Fletcher Building is the only December 1996 top 10 company to maintain a primary NZX listing and to have grown in value.

One of the main features of the current top 10 list is that four of the top five - Telecom, Contact Energy, Auckland International Airport and Vector - are formerly state or semi-state owned. Guinness Peat is registered In Britain and Air New Zealand is in 11th place.

If the former state and semi-state owned companies are excluded, then the sharemarket is smaller than it was 20 years ago, both in terms of value and the number of companies listed.

The NZX is working hard to attract new listings but there are a limited number of controlling shareholders with the ambition and drive to list, particularly with private equity offering big dollars for acquisitions. Based on recent experience, the best prospects lie with state and semi-state owned companies.

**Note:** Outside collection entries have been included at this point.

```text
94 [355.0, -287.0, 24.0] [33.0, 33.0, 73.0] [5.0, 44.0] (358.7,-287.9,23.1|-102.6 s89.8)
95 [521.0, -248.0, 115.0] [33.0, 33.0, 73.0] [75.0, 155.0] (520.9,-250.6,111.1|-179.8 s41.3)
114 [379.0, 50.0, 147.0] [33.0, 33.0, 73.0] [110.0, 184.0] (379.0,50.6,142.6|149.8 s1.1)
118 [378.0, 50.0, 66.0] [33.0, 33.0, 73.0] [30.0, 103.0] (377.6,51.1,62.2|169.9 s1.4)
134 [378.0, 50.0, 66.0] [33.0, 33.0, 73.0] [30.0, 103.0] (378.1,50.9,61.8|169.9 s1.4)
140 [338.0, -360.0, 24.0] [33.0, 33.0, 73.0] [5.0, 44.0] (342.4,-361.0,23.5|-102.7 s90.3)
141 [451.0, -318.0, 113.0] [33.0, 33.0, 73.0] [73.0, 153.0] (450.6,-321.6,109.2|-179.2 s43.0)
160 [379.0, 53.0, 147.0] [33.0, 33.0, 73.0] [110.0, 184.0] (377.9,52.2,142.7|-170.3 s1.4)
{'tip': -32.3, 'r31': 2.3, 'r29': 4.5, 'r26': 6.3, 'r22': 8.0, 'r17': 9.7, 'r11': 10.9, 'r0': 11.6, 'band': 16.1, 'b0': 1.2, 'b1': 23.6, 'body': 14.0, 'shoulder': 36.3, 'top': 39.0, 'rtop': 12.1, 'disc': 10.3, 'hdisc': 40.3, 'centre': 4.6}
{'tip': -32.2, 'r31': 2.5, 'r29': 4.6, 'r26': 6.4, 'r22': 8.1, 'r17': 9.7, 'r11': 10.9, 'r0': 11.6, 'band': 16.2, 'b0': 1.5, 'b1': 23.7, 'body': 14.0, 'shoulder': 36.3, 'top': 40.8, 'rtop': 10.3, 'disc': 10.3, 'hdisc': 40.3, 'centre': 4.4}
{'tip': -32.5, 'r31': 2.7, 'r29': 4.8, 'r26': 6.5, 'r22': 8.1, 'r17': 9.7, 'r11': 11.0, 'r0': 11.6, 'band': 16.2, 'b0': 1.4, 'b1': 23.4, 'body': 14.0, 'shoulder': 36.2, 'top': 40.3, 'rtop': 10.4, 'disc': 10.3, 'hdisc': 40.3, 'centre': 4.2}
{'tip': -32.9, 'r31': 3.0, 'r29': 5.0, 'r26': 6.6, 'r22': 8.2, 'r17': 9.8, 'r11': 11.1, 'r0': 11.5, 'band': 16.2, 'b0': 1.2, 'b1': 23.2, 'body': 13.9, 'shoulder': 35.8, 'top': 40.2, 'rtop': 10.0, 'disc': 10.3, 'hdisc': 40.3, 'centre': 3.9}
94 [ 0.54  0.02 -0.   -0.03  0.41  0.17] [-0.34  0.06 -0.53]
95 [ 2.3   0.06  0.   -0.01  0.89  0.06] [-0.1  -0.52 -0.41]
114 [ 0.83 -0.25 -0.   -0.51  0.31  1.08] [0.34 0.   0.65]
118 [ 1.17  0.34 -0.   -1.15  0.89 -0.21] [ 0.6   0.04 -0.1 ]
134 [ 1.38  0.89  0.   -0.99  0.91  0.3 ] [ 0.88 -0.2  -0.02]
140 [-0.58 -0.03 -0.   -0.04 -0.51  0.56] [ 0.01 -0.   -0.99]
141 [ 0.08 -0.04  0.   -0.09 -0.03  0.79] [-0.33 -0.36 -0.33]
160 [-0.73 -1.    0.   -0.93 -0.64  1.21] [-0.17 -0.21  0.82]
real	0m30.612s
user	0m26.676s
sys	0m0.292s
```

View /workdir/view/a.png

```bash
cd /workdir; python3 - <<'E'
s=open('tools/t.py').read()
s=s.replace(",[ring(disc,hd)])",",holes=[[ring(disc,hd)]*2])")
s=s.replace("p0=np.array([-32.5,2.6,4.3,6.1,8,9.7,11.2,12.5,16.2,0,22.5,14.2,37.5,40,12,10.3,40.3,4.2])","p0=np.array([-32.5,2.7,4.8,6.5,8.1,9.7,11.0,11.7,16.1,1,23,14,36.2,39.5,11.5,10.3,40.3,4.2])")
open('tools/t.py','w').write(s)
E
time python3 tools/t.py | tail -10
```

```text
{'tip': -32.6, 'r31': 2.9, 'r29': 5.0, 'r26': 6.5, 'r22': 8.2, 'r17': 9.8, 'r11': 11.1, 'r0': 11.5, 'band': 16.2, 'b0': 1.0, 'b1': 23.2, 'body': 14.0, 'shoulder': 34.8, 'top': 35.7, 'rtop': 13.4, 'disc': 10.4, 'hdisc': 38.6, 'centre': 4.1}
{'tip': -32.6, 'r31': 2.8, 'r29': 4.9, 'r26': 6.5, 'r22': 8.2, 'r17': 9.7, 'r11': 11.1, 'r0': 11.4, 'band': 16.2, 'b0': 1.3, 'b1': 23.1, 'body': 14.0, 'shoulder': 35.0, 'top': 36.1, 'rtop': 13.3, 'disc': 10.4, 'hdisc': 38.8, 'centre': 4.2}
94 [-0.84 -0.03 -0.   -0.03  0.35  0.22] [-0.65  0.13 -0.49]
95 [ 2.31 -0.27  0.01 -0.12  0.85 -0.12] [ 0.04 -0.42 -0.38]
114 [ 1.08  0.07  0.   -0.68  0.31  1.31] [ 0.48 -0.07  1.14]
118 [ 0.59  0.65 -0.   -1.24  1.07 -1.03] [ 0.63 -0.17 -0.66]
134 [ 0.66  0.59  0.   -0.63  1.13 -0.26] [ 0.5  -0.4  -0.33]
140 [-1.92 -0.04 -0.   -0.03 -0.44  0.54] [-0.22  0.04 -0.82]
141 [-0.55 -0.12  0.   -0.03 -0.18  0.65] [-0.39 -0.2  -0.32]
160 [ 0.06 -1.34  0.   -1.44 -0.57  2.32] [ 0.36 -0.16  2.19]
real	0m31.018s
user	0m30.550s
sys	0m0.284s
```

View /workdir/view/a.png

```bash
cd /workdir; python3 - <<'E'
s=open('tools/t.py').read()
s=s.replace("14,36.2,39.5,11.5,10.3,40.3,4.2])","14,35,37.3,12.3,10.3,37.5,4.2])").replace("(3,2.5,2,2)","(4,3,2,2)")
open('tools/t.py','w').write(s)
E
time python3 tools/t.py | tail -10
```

Fonterra may list a part of its operations and there is the prospect of a number of technology IPOs in the months ahead. The appointment of Fonterra chairman Henry van der Heyden to the NZX board in 2005 should encourage the dairy giant to look at a partial NZX listing more favourably.

Although comparisons with December 1996 and December 1986 are depressing, the sharemarket has made good progress in recent years. This is particularly so since the introduction of the Takeovers Code in 2001, the change in the NZX's ownership structure in 2003 and the emergence of a younger and more effective group of listed company managers. The operating performance of the top 10 companies has improved dramatically and one can confidently predict that there will be more value creation than destruction among the top 10 over the next decade.

Hopefully the younger generation will put more emphasis on long-term value creation and won't accept the first cash offer from an opportunistic bidder.

The NZX is making strong progress on a number of fronts including market information, funds management (Smartshares) and registry services (Link).

Annual market turnover has risen from just $4.8 billion in 1986 to $14.7 billion in 1996 and $36 billion last year.

This represented 56.6 per cent of total market capitalisation in 2006.

It is crystal clear that the NZX has performed substantially better under the demutualised model and Mark Weldon's stewardship.

But - more importantly - the best is probably still to come.